Question
Ocaml Programing with obvious comments. 1. Write a function get_prefix_eq_int : int -> int list -> int list that returns a list consisting of only
Ocaml Programing with obvious comments.
1. Write a function get_prefix_eq_int : int -> int list -> int list that returns a list consisting of only the number that is its first argument; for as many as there are in the prefix to (start of) its second argument: get_prefix_eq_int 1 [1;1;3;4;1] = [1;1]. get_prefix_eq_int 2 [1;1;3;4;1] = []. get_prefix_eq_int 3 [3;3] = [3;3].
2. Write a function drop_prefix_eq_int : int -> int list -> int list that returns a list consisting of all elements in the second list with any occurrences of its first argument dropped at the start: drop_prefix_eq_int 1 [1;1;3;4;1] = [3;4;1]. drop_prefix_eq_int 2 [1;1;3;4;1] = [1;1;3;4;1]. drop_prefix_eq_int 3 [3;3] = [].

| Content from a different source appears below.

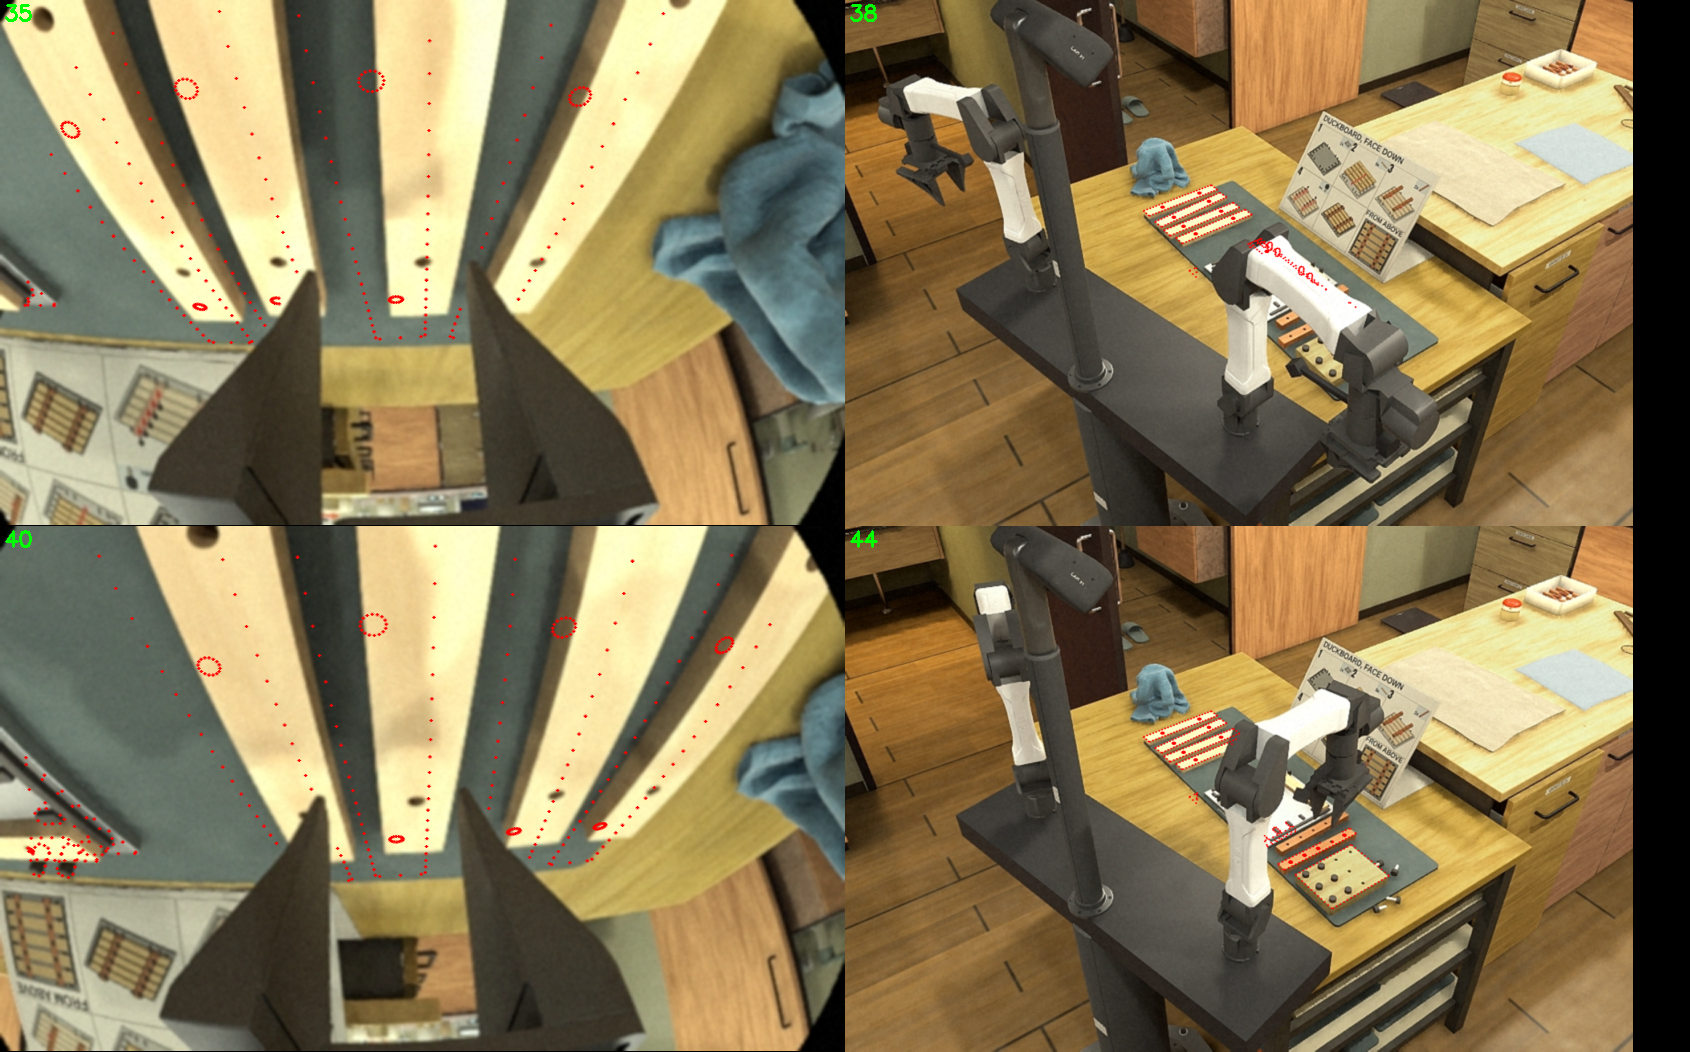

3. Write a function group_eq_int : int list -> int list list that returns a list of lists in which equal consecutive elements are grouped in a list. group_eq_int [1;1;3;4;1] = [[1;1];[3];[4];[1]]. group_eq_int [1;1;1;3;3;3;5;5;5;5] = [[1;1;1];[3;3;3];[5;5;5;5]].
4. Write a function group_eq : 'a list -> 'a list list that returns a list in which equal consecutive elements are grouped in a list. You might need some helper functions. group_eq [1;1;3;4;1] = [[1;1];[3];[4];[1]]. group_eq [1;1;1;3;3;3;5;5;5;5] = [[1;1;1];[3;3;3];[5;5;5;5]]. group_eq ["baby"; "shark"; "doo";"doo";"doo";"doo"] = [["baby"];["shark"];["doo";"doo";"doo";"doo"]].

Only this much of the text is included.